Johnson argues that the trial court denied his Sixth Amendment right to confront hostile witnesses by admitting the prior testimony of Dr. Eugene Carpenter, a former deputy coroner for Los Angeles County.1 Dr. Carpenter testified at Johnson's first trial on the basis of findings by Dr. Fremont Davis, the coroner who prepared Irvin's autopsy report.
Dr. Davis' report, which was admitted at each of Johnson's three trials, concluded that Irvin had died of "multiple stab wounds." It also suggested that Irvin's injuries might have been inflicted by two different knives. Before Johnson's first trial, however, Dr. Davis left his employment with the County. Dr. Carpenter testified as to his own opinions on the basis of the autopsy records. Dr. Carpenter asserted that the same weapon caused both wounds and that either wound alone would have proven fatal.
Dr. Carpenter died before Johnson's second trial. His testimony was read into the record, however, and the defense called its own expert to rebut Dr. Carpenter's conclusions.
Johnson objected to the admission of Dr. Carpenter's testimony at his third trial. The testimony was suspect, he argued, because Dr.
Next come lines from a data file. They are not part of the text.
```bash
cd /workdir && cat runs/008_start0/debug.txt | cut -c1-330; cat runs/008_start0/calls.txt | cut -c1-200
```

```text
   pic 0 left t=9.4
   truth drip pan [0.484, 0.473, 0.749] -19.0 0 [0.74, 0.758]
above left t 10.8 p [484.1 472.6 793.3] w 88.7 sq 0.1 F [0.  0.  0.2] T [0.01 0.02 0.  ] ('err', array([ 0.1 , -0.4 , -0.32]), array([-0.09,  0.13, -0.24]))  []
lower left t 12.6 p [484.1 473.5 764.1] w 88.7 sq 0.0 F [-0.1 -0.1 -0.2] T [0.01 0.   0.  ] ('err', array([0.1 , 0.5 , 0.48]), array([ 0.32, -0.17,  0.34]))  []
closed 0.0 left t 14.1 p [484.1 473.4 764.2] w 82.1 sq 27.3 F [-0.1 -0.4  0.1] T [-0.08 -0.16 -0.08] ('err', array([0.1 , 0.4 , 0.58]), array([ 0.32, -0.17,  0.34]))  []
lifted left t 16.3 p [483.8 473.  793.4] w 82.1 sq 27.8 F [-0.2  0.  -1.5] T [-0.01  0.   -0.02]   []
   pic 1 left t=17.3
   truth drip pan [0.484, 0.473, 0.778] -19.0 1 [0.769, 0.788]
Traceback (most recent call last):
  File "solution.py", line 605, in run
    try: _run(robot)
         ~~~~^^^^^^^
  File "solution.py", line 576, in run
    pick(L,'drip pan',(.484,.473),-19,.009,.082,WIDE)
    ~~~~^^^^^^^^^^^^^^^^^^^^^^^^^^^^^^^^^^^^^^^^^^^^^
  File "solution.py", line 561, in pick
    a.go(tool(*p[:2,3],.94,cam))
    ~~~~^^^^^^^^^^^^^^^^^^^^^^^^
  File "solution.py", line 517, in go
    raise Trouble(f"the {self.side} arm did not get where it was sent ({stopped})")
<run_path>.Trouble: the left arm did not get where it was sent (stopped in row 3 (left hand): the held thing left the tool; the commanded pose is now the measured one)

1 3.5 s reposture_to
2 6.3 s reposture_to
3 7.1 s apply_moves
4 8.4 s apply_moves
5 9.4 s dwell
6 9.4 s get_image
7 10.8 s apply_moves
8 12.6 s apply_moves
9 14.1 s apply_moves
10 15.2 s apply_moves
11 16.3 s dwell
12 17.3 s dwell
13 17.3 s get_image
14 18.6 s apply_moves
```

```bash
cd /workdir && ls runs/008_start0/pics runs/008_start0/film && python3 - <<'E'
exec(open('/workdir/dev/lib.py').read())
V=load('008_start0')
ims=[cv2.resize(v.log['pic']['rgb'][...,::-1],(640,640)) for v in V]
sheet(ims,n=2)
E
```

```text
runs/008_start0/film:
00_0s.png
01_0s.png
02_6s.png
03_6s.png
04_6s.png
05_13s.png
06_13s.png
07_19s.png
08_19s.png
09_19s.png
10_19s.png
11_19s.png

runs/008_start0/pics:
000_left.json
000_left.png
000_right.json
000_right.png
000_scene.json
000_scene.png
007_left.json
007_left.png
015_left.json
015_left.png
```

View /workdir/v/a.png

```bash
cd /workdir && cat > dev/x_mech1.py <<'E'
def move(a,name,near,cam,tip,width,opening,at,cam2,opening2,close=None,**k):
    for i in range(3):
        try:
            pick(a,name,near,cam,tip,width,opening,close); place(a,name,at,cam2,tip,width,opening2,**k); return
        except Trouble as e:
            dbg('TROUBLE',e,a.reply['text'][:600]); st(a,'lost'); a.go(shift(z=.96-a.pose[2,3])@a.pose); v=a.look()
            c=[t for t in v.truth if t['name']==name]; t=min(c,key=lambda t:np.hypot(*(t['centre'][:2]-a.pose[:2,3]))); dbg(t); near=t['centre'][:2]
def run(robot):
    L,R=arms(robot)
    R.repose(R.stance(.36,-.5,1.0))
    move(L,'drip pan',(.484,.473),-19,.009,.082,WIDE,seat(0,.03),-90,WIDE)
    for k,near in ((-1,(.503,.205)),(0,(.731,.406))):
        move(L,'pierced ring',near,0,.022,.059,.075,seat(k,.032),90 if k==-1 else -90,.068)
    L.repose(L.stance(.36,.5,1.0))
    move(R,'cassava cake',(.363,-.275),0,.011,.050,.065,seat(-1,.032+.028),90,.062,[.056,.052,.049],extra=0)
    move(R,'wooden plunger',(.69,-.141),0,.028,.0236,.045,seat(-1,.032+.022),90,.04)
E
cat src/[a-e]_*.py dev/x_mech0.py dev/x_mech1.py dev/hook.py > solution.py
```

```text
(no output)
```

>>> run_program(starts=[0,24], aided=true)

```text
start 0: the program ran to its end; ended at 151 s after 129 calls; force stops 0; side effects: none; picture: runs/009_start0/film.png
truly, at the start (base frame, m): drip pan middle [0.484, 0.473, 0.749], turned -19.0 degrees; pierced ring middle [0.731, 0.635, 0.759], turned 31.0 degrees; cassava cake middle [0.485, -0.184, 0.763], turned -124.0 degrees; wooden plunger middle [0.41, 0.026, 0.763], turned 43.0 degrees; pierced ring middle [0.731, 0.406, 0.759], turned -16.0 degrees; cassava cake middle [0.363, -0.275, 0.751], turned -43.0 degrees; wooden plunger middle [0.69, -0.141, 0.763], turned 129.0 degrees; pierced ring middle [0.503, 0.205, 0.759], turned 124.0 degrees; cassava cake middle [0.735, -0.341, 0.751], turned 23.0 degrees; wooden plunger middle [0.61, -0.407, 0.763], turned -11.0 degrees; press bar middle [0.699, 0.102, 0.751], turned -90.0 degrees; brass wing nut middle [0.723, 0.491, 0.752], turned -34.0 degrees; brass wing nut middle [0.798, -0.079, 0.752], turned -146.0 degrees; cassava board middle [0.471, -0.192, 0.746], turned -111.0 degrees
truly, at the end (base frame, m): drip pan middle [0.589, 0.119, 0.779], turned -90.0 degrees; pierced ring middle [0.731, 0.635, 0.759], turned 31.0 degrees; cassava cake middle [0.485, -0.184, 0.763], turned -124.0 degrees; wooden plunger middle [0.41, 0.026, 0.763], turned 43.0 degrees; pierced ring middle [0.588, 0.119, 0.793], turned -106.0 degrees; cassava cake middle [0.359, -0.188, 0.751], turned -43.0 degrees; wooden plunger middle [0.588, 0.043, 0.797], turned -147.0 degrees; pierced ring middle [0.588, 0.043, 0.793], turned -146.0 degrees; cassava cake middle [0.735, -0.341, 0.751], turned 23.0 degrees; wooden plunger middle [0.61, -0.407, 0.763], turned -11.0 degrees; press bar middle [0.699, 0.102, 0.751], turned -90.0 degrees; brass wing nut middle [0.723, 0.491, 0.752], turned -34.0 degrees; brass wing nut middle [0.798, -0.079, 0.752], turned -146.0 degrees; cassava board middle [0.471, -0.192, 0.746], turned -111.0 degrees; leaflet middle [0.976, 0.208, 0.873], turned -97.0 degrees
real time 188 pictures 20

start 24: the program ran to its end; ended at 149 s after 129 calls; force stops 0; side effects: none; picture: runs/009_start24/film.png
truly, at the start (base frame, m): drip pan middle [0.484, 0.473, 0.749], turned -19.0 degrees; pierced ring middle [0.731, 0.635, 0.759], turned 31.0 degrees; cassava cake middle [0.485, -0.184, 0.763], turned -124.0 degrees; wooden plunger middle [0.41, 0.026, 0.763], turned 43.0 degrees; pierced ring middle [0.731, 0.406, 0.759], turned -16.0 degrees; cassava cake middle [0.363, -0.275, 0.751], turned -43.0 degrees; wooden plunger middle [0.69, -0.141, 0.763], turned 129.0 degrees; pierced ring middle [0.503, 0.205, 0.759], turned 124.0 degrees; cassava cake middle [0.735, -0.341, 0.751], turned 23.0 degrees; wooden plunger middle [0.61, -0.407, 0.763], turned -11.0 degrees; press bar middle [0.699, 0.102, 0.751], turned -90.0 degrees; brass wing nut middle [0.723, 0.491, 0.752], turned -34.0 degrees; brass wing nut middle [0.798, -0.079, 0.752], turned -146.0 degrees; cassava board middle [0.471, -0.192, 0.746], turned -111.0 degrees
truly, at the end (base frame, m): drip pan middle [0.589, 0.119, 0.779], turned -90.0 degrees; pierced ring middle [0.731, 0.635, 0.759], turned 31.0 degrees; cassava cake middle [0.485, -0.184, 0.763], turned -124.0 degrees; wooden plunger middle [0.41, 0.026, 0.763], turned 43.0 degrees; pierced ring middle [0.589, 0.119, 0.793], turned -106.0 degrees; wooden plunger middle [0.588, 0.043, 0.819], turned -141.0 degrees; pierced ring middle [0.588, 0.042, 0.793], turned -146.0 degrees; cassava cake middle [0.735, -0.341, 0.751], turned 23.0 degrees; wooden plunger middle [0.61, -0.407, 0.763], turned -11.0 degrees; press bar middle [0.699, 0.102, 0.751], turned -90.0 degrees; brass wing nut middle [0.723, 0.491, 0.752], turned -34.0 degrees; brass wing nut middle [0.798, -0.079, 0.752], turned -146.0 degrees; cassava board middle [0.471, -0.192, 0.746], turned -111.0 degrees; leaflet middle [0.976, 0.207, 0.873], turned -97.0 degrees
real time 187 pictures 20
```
Carpenter had never been cross-examined by competent counsel. Johnson, nonetheless, declined to call an expert of his own.
We have admitted even unexamined prior testimony in cases where the court deems the testimony reliable. See Bernard S., 795 F.2d at 753-54. There is nothing in the record to suggest that Dr. Carpenter was a biased or incompetent witness. Moreover, the record reflected the contrary opinions of Dr. Davis, and the court invited the defense to present new or prior testimony of other experts. In these circumstances, we conclude that the admission of Dr. Carpenter's prior testimony was proper.2
AFFIRMED.
The panel unanimously finds this case suitable for decision without oral argument. Fed.R.App.P. 34(a); 9th Cir.R. 34-4. We therefore deny Johnson's request for oral argument
This disposition is not appropriate for publication and may not be cited to or by the courts of this circuit except as provided by 9th Cir.R. 36-3
Although Johnson did not make this argument in time for the government to respond, the district court, nonetheless, considered it
The prosecution bore no onus, as Johnson urges, to show that Dr. Davis was unavailable to testify. Dr. Davis' report advanced Johnson's case. Johnson, therefore, had no constitutional right to confront him. Moreover, there is nothing in the record to suggest that Dr. Davis was any less available to Johnson than he was to the prosecution. Johnson, therefore, has no right, as he claims, to an evidentiary hearing "to put Dr. Davis on the witness stand."